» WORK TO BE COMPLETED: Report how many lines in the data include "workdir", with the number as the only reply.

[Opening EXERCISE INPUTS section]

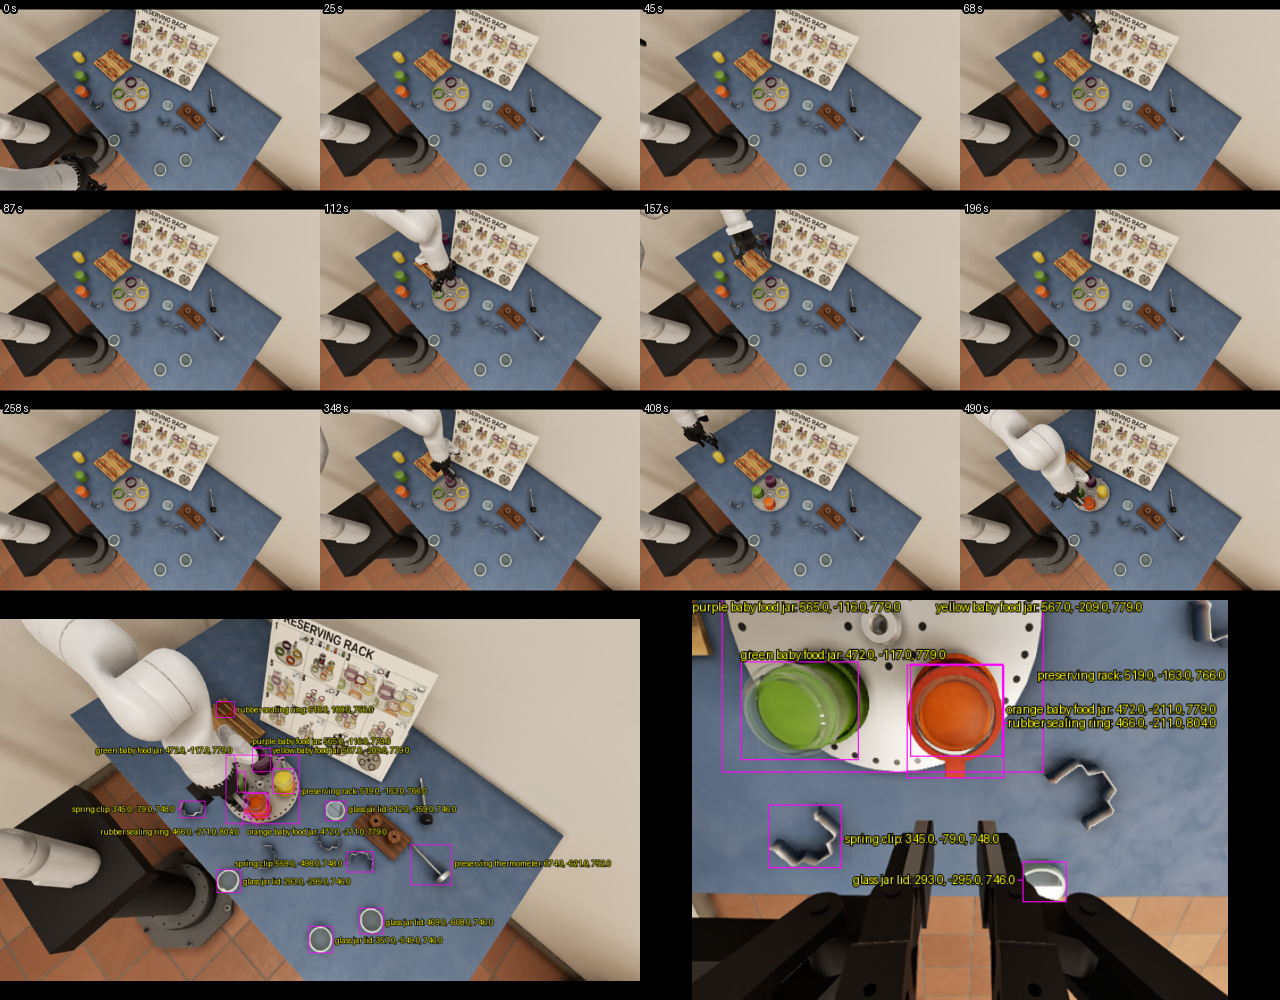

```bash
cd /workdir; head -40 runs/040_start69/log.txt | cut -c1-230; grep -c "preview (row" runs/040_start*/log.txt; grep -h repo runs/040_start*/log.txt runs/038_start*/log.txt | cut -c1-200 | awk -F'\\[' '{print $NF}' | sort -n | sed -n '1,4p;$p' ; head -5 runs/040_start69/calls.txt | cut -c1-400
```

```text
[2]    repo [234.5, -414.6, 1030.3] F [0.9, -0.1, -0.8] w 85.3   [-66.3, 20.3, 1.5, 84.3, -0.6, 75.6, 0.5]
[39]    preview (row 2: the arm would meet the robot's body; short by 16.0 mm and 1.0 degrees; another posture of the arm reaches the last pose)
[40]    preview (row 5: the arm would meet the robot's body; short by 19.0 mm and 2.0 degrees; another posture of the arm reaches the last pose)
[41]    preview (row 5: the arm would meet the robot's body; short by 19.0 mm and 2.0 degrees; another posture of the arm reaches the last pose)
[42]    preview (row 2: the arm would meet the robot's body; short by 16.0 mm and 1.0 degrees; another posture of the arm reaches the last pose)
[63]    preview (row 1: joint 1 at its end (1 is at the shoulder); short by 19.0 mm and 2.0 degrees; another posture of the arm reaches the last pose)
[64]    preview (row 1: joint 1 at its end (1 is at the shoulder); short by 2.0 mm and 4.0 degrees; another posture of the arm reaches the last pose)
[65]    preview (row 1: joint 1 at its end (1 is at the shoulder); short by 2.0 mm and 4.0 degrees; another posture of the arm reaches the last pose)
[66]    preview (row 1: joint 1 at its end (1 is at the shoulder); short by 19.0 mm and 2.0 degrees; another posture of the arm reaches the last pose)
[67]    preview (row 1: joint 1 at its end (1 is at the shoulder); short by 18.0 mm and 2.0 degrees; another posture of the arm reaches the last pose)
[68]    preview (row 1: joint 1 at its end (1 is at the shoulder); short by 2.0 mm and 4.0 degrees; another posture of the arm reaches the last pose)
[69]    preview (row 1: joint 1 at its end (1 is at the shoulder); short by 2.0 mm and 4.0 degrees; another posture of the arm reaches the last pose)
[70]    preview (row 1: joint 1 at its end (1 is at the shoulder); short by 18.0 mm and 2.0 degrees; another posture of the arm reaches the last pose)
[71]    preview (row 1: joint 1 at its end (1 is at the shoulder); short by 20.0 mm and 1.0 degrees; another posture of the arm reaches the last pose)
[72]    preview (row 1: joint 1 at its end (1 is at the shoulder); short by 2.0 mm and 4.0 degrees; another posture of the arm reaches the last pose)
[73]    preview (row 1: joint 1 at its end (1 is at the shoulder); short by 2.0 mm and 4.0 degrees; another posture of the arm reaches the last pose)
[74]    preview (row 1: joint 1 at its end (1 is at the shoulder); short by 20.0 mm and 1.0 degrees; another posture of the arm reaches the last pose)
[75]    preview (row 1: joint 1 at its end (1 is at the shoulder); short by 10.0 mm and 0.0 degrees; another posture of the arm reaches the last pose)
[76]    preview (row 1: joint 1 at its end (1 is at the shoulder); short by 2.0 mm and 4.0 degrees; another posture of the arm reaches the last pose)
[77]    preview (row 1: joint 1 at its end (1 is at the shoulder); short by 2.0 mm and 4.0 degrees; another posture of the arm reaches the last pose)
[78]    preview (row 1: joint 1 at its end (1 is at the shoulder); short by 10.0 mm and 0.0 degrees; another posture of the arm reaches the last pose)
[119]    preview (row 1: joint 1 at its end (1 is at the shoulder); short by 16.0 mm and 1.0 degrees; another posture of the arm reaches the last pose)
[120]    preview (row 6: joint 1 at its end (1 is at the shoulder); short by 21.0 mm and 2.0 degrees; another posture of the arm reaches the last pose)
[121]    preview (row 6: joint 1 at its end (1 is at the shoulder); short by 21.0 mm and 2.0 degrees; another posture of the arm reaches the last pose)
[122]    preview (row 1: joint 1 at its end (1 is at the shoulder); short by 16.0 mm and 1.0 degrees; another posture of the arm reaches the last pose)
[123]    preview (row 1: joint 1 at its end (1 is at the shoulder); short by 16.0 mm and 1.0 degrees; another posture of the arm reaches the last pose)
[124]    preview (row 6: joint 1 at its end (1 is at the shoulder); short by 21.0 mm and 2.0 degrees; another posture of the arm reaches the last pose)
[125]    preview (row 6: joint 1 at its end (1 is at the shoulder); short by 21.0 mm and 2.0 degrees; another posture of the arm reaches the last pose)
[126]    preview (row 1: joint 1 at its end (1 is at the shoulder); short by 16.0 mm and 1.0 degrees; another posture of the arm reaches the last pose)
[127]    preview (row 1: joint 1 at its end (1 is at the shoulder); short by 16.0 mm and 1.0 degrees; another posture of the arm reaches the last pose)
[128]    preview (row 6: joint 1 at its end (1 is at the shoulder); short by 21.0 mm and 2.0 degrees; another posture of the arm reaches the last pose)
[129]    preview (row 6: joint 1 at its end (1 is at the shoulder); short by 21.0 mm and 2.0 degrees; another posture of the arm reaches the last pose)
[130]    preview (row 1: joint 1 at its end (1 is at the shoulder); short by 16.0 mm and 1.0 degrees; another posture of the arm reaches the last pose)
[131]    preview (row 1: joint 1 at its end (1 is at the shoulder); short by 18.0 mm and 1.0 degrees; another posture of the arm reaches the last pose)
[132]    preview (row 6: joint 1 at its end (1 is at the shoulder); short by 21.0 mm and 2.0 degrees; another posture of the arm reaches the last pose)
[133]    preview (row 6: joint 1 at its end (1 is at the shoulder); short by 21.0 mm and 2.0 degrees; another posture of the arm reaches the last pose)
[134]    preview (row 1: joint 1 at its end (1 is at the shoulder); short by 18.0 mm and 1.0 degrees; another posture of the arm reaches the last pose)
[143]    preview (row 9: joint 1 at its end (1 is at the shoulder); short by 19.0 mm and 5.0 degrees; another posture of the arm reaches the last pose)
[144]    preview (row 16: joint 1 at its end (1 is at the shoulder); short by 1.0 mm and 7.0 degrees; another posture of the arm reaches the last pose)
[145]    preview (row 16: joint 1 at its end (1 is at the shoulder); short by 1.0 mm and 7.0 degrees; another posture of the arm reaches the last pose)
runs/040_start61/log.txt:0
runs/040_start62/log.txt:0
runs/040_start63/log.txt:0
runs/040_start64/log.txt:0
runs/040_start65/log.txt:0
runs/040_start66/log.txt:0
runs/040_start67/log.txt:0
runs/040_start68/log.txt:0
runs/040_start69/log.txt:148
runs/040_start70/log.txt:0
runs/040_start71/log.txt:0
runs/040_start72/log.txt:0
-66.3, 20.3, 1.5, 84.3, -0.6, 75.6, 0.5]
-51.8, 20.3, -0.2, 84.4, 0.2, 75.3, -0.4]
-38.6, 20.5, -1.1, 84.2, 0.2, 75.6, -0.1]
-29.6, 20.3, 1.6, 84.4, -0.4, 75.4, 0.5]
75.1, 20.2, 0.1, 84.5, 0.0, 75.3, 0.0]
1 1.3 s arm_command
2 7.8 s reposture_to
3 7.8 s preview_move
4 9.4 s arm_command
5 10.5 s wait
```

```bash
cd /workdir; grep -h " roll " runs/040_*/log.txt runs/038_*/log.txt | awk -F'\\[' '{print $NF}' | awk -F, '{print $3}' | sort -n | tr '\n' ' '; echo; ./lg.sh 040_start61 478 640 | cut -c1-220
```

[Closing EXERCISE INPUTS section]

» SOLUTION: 2